Albeit relatively rare, a few capsular switching events were found throughout the study period. Based on our phylogenetic analysis, most of these events are associated with the hypervirulent cc11 and enrolled isolates with a genome backbone of serogroup C, while presenting a capsule synthesis region derived from a MenB strain. In Portugal, whereas the 4CMenB vaccine covers MenC and MenW cc11 strains, the MenB cc11 strains are not covered (Bettencourt et al. 2022a). Considering that capsular switching may lead to the emergence of strains with high pathogenic potential together with the fact that cc11 is responsible for large outbreaks of serogroups C and W, genomic surveillance should not be neglected (Lancellotti et al. 2006; Castilla et al. 2009; Stefanelli et al. 2019; Lucidarme et al. 2017, 2015; Mustapha et al. 2015).
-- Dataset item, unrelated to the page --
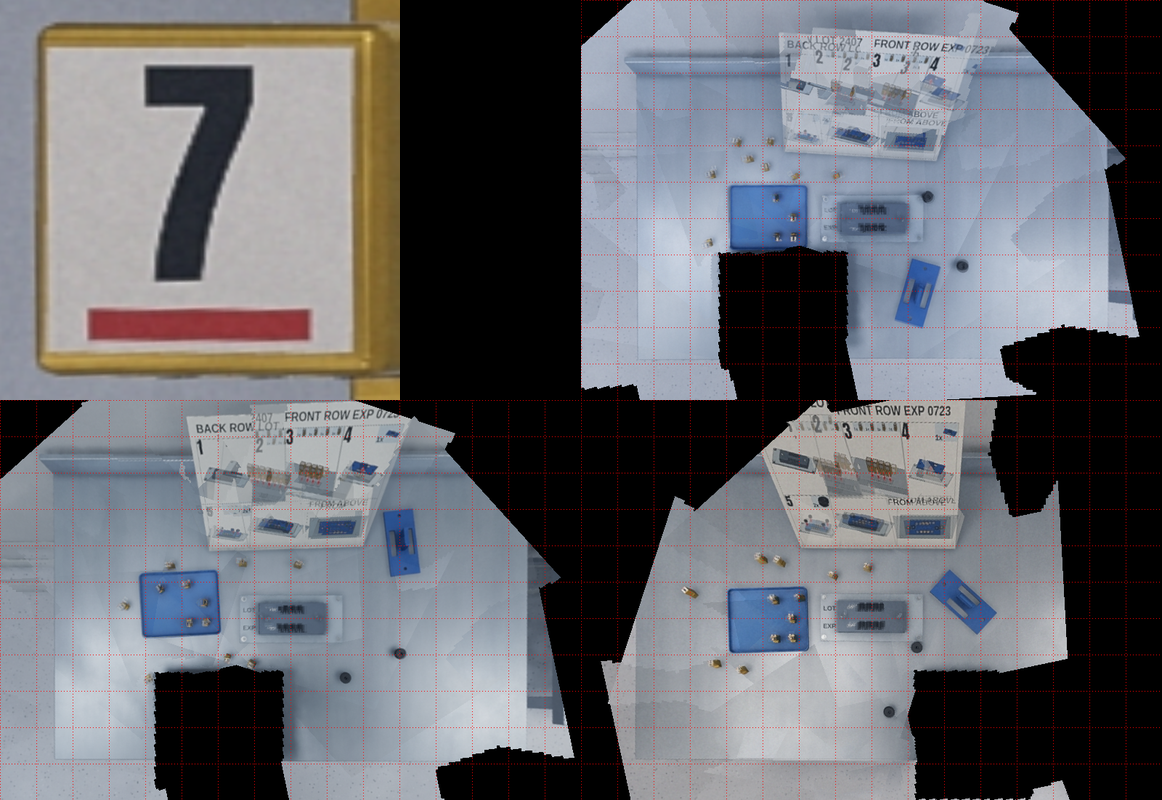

All invasive PT isolates showed susceptibility to ceftriaxone (third-generation cephalosporin), which is the empirical treatment of choice for N. meningitidis infections (Prata et al. 2013). To our knowledge, no cases of resistant N. meningitidis strains have been reported so far to this drug (Deghmane et al. 2017, 2023). However, most isolates were found to display reduced susceptibility or even resistance to penicillin throughout the studied period, affecting patients from all ages (Fig. 3). This high level of non-susceptibility to penicillin within the Portuguese meningococcal population can be explained by the successful expansion of these strains with altered penA alleles (Taha et al. 2007; Deghmane et al. 2023). On the other hand, resistance to rifampicin and ciprofloxacin, which are two antibiotics commonly used for chemoprophylaxis of close contacts of IMD patients, was rare, occurring solely as sporadic MenB cases in specific years. Noteworthy, all isolates identified as resistant to these clinically relevant antibiotics were also non-susceptible to penicillin. All these findings are in line with antimicrobial resistance surveys previously conducted by several countries, like France, Italy, UK, Brazil, or USA (Deghmane et al. 2017; Vacca et al. 2018; Willerton et al. 2021; Gorla et al. 2018; Potts et al. 2022). Despite the penicillin susceptibility surveillance is usually performed, this antibiotic is not used as a first-line prophylactic drug for N. meningitidis infection in Portugal. Considering that the observed dual resistance represents a risk to infection control, the emergence and spread of non-susceptible invasive isolates must be monitored at both national and global levels to ensure their continued effective use or the development of new treatment options.

Globally, the results of this study underline the need of continuous surveillance of N. meningitidis infections at both phenotypic and genomic levels. In addition, it highlighted genome-based surveillance as an important tool for identifying the emergency of novel virulent strains, and ultimately for the understanding of the evolutionary dynamics of this species in Portugal and subsequent control of IMD.